In automotive vehicles it is common practice to cool the engine by pumping hot engine coolant through a radiator which dissipates heat to ambient air. Such radiators have efficient metallic tube and fin structures for transmitting heat to the air, and reservoirs or tanks for coupling the coolant between the radiator hoses and the tubes. The tanks may be metal but polymeric materials have become increasingly more common in usage.
In many cases the engine lubricating oil or the transmission oil also is cooled. A variety of cooling practices have been used such as separate heat exchangers for the oil or some combination of the oil and coolant heat exchange function. Many vehicles employ an oil cooler which resides within the radiator tank to effect heat transfer from the oil to the engine coolant. The size and complexity of the latter type of oil cooler varies according to the required thermal capacity but, in general, they are brazed assemblies built up of tubes and fins having inlets and outlets extending through fittings in the radiator tank. Such structures have many parts and are thus expensive to manufacture, and they increase the size and complexity of the radiator tank.

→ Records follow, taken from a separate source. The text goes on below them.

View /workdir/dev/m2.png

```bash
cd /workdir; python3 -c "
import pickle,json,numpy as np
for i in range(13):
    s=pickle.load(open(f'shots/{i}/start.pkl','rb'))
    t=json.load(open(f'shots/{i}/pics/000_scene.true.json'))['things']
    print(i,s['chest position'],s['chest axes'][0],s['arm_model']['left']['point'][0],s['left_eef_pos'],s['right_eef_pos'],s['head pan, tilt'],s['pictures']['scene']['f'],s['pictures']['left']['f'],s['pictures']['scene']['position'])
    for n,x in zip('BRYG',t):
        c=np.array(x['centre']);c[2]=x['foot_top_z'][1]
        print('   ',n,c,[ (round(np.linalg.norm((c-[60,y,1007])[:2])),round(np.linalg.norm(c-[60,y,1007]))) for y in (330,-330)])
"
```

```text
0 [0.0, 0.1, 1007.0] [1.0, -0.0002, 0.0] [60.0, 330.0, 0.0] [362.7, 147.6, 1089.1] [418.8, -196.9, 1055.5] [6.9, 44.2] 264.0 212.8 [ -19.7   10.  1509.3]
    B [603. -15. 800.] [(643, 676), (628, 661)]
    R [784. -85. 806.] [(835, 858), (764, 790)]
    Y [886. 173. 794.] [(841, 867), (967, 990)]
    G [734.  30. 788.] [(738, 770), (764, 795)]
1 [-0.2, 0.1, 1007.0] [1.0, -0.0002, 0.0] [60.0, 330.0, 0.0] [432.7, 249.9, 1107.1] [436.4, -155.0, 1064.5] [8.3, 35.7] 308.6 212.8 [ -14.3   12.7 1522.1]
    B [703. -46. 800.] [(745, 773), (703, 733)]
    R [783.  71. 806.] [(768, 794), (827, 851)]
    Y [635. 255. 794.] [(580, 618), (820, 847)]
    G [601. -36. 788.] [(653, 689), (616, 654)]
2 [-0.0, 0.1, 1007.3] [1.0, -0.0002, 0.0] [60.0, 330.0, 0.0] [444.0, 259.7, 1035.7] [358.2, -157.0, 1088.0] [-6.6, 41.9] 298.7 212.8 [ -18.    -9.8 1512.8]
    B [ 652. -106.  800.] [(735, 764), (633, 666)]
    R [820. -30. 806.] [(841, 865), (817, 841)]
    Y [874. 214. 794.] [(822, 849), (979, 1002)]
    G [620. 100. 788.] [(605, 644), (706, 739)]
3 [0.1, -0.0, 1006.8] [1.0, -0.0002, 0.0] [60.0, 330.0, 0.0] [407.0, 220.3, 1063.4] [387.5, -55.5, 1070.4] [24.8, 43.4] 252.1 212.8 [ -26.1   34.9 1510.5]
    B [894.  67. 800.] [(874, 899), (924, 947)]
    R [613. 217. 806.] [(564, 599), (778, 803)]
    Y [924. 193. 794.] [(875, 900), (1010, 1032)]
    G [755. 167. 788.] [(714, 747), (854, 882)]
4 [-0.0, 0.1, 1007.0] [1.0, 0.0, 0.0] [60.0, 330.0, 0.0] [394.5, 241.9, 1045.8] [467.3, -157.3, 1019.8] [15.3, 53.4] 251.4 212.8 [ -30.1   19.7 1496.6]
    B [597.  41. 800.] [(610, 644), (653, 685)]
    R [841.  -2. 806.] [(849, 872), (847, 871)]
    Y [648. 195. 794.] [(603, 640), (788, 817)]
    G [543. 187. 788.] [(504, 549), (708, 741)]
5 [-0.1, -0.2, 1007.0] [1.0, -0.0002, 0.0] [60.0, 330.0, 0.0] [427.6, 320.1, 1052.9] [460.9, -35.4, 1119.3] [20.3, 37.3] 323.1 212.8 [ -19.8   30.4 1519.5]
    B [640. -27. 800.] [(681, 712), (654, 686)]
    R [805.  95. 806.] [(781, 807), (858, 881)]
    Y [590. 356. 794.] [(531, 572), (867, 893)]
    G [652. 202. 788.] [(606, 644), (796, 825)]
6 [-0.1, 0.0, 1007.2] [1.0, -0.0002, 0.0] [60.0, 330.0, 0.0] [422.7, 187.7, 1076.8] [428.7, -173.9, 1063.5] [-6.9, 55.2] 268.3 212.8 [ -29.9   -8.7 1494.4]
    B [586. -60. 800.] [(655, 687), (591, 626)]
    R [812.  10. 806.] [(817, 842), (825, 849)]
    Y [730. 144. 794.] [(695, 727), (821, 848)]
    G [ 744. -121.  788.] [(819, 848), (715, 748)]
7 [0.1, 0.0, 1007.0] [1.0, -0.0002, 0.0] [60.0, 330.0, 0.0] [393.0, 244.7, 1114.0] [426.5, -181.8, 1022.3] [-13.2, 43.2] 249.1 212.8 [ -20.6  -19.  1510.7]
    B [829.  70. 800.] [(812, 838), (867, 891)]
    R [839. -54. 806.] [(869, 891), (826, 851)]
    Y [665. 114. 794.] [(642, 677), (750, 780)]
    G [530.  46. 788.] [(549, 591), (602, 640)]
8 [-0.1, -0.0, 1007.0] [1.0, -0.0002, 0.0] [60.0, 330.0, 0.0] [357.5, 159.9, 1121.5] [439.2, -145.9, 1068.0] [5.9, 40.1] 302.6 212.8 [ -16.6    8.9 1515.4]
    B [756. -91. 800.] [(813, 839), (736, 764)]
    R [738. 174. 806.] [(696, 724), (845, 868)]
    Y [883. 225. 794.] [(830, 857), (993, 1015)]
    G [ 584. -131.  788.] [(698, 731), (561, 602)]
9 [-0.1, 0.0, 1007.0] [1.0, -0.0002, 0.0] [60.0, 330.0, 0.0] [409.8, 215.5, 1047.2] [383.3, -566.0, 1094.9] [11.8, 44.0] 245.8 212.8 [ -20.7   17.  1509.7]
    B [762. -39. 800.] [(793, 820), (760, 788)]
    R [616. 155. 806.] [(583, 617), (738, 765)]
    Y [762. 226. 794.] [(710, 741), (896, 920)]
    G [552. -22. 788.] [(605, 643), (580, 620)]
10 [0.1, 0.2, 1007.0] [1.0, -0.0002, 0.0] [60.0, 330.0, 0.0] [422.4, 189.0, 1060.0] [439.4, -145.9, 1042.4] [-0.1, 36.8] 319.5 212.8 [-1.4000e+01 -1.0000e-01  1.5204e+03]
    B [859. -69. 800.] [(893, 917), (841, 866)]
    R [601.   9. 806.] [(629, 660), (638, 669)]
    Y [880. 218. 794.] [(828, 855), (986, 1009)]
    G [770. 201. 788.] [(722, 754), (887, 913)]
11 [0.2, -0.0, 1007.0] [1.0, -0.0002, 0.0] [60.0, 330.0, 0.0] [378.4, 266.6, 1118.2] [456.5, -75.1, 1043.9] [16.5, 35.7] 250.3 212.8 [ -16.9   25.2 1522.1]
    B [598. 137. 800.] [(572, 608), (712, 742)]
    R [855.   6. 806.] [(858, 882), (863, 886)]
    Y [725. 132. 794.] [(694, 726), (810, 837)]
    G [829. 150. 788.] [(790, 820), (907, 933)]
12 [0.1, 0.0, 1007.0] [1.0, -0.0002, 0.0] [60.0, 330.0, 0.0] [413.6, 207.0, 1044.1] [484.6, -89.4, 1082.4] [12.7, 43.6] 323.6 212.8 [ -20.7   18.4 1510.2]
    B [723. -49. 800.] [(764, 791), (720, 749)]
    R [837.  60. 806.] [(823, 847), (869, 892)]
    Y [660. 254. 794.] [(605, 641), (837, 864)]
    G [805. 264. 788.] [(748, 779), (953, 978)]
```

It is therefore an object of the invention to provide an oil cooler in a radiator without complex structure. It is another object to provide an oil cooler integral with a radiator.
The invention is carried out in an automotive radiator having a heat exchanger core and polymer tanks for coupling coolant flow between hoses and the heat exchanger core, means for cooling oil comprising: a polymer shell defining a tank and an enclosed oil passage, a coolant fitting carried by the shell, the shell having an outer wall and a common wall spaced from the outer wall, the common wall having a periphery in fluid tight relationship to the outer wall to define the enclosed oil passage wherein the common wall separates the passage from the tank, and means for enhancing thermal coupling through the common wall so that hot oil in the passage can be cooled by coolant flowing through the tank.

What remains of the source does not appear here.